CrystalDiskMark testini bir kez daha kullanarak hibrit bir sürücünün performans kazancı olup olmadığını kontrol edebiliriz. Ancak burada disk dönüş hızları farklı olduğundan doğrudan adil bir kıyaslama yapmak zor: Bu hibrit disk 7200 RPM hızında dönerken, HDD testimizde kullandığımız WD diski sadece 5400 RPM hızında çalışıyordu.
Sonuçlara baktığımızda bazı iyileşmeler fark ediliyor, ancak bu artış muhtemelen diskin daha yüksek dönüş hızından kaynaklanıyor. Ayrıca, test dosyaları bir Benchmark yazılımı tarafından oluşturulduğu için, sürücünün flash belleğini sık erişilen veriler olarak algılaması pek olası değil.
Ancak, daha kapsamlı testlerde hibrit sürücülerin geleneksel HDD’lere kıyasla genel performansı artırdığı gözlemlendi. Yine de, ucuz flash bellek çipleri kaliteli bir HDD kadar dayanıklı olmadığından, hibrit sürücüler uzun vadede pek cazip bir seçenek sunmuyor. Zaten depolama sektörü de tamamen SSD’lere yönelmiş durumda.
SSD’ler İçin Alternatif Teknolojiler Neler?
Flash bellek, SSD’lerin temel bileşeni olsa da, tek seçenek değil. Intel ve Micron, birlikte 3D XPoint adını verdikleri yeni bir depolama teknolojisi geliştirdi.
Bu sistemde, hücrelere yükleme-boşaltma yöntemiyle voltaj uygulamak yerine, hücrelerin elektriksel direnci değiştirilerek veri saklanıyor.

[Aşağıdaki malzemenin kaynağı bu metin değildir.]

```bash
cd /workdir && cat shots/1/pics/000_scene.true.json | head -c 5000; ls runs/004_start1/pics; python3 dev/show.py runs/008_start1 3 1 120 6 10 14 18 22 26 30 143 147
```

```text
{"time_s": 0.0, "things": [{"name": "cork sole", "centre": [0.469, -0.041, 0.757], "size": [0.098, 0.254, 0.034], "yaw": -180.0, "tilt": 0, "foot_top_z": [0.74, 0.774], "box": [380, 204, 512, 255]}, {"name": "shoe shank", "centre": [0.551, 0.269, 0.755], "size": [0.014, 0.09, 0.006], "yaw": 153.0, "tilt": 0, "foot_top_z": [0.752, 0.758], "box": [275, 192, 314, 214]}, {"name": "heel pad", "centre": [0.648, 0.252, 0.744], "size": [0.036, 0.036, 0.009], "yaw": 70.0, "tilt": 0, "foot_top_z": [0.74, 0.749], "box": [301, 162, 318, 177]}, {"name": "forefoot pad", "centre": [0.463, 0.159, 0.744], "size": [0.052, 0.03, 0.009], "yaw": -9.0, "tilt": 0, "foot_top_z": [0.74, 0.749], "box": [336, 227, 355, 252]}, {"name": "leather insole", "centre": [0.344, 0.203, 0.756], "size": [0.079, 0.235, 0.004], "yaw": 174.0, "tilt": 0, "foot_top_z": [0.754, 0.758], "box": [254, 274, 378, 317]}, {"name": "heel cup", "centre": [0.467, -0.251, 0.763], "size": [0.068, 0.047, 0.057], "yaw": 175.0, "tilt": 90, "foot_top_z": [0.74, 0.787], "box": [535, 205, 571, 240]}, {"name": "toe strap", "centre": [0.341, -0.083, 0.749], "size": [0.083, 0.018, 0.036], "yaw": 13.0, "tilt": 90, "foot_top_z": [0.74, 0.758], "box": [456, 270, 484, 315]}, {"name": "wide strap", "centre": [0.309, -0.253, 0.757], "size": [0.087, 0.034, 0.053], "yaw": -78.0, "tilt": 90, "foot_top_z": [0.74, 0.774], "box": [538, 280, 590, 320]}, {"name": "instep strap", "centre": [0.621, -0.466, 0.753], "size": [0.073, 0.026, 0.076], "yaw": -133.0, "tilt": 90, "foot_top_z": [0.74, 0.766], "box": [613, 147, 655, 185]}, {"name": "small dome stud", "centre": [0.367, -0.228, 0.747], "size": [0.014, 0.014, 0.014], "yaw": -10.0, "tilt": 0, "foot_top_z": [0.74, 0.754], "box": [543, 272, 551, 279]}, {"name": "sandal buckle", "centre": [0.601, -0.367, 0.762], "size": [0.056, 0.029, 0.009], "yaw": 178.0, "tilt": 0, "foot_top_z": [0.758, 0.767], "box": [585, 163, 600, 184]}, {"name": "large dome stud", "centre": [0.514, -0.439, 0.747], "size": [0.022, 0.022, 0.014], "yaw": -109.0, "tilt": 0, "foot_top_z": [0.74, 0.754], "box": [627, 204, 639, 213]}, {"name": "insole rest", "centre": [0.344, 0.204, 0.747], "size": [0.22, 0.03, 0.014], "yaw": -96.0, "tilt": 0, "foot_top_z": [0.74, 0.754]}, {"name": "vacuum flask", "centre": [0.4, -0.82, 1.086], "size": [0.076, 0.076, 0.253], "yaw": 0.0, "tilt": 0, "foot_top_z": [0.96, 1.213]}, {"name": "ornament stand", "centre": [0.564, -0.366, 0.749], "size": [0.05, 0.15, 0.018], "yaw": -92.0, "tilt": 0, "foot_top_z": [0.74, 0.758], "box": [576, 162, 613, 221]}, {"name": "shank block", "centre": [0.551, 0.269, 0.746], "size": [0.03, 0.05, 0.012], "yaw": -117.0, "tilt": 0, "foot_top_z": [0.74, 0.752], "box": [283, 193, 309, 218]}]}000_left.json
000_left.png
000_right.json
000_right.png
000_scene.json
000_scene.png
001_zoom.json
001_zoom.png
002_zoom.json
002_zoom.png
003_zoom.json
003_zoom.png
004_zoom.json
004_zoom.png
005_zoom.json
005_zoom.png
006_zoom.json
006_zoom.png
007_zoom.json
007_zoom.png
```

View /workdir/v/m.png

Intel, bu yeni depolama sistemini Optane markası altında pazarlıyor. Test edildiğinde performansı olağanüstü seviyede çıktı. Ancak fiyatı da aynı derecede yüksekti.
Şu anda yaklaşık 1 TB kapasiteli bir Optane SSD satın almak için 45.601TL ödemek gerekiyor. Bu, benzer boyuttaki flash tabanlı bir SSD’den dört kat daha pahalı.
Sonuç
SSD’ler, hız, dayanıklılık ve enerji verimliliği açısından HDD’lere kıyasla birçok avantaj sunuyor. Ancak yüksek fiyatları nedeniyle hala herkes için ulaşılabilir değil.
Depolama teknolojileri hızla gelişmeye devam ediyor. Günümüzde flash bellek tabanlı SSD’ler yaygın olarak kullanılırken, gelecekte Optane gibi yeni teknolojilerin yaygınlaşıp yaygınlaşmayacağı merak konusu.
Şu an için hız ve güvenilirlik isteyenler SSD, düşük maliyetle büyük kapasiteler isteyenler HDD kullanmaya devam ediyor.